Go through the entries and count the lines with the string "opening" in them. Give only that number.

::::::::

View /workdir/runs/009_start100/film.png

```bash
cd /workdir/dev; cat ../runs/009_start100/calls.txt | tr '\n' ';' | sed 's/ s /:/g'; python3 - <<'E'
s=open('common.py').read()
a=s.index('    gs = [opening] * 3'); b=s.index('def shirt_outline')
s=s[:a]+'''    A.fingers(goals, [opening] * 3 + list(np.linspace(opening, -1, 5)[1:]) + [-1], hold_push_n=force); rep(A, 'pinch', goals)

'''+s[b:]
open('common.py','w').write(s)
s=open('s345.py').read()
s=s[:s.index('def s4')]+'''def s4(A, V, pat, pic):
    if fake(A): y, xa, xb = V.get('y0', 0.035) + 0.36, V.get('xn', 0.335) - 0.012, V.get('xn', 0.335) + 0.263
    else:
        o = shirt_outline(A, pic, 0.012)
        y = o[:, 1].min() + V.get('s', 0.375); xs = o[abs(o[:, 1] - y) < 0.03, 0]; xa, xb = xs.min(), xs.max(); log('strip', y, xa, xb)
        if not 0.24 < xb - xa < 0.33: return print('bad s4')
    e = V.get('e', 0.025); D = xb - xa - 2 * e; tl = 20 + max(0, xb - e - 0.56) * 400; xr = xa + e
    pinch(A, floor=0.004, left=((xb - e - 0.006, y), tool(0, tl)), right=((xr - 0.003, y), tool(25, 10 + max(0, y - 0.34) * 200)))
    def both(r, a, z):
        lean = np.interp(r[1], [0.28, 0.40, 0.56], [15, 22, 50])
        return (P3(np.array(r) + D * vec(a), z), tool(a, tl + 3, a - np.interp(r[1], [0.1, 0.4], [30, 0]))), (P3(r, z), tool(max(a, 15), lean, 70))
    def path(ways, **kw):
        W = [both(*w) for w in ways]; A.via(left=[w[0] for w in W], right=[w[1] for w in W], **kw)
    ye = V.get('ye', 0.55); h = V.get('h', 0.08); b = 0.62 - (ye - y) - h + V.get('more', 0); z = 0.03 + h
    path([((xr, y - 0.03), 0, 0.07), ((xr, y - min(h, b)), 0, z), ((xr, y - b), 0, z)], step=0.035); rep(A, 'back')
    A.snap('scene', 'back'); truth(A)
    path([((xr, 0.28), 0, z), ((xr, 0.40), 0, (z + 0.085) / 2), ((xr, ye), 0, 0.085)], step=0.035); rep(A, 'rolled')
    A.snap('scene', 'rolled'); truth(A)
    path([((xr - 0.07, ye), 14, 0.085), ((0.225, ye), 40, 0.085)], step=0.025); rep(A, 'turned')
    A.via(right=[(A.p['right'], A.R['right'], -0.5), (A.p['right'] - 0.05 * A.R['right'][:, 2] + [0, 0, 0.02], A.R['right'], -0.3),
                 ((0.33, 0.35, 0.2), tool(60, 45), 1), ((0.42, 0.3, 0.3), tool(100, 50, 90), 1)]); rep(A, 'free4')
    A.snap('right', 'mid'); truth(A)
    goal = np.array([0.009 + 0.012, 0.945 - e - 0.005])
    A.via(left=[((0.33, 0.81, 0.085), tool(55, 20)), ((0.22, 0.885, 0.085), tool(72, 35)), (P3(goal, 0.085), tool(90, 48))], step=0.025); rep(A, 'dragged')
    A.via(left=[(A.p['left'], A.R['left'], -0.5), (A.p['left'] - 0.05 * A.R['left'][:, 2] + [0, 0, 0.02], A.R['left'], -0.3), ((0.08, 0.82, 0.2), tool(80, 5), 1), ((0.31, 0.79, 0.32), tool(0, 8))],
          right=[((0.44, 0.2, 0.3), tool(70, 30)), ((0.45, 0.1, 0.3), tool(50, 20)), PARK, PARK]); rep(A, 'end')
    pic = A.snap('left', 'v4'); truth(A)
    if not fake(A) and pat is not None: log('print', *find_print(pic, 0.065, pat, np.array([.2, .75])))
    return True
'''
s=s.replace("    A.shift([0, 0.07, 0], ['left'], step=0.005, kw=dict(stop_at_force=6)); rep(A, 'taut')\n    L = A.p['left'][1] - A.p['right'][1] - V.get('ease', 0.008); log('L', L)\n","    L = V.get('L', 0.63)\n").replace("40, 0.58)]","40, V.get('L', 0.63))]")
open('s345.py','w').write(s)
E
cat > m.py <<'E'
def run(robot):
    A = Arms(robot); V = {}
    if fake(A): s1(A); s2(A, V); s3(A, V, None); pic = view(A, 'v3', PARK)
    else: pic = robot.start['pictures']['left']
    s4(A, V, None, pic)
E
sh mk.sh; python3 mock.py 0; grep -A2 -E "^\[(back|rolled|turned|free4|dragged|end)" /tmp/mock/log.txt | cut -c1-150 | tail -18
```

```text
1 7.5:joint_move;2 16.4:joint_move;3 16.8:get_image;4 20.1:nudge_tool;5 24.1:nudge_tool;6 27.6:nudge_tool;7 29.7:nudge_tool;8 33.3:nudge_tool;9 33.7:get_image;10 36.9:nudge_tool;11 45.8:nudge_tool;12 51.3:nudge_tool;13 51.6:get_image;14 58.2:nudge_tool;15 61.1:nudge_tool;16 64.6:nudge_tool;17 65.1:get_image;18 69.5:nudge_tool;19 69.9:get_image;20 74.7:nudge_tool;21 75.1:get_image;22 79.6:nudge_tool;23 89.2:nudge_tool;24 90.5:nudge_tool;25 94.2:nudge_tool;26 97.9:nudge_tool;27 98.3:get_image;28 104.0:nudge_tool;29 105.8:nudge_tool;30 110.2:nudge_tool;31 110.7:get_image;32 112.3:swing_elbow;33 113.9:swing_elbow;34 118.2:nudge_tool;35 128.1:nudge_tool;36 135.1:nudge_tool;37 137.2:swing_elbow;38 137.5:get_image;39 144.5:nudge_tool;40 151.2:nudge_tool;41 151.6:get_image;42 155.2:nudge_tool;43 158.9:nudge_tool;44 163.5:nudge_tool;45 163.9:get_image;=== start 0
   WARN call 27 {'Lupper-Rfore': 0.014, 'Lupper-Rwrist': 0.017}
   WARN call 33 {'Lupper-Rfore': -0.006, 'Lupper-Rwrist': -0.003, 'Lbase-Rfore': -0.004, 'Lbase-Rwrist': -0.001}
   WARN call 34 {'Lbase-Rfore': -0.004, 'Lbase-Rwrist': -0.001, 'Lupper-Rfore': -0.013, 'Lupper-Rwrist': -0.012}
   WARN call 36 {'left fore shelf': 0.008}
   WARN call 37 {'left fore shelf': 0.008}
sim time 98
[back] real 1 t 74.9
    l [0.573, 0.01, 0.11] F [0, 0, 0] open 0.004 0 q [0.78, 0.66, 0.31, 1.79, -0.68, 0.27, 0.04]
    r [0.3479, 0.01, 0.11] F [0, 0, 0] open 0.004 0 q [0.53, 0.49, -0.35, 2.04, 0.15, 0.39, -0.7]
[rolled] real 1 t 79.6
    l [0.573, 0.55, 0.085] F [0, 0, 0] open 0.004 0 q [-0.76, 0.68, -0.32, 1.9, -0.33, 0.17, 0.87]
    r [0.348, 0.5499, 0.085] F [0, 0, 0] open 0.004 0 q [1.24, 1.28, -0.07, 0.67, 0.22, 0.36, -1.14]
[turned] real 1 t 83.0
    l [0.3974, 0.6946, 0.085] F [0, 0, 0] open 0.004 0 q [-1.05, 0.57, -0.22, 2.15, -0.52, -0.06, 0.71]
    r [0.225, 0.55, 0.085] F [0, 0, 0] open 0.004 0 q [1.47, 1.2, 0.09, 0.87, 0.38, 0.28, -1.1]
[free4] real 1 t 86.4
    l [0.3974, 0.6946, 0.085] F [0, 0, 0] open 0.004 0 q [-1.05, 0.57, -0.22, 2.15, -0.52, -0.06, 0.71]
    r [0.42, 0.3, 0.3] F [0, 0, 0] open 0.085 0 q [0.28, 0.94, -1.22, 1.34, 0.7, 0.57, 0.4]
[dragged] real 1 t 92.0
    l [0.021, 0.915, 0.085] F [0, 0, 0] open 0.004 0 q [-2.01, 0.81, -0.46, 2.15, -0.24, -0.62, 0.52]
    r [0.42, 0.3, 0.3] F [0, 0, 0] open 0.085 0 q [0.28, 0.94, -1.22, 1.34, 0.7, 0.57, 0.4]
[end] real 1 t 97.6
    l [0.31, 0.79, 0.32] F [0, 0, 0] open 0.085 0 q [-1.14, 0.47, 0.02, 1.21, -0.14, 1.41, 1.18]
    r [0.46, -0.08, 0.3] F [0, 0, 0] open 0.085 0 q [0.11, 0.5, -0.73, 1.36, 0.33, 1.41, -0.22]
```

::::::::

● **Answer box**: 2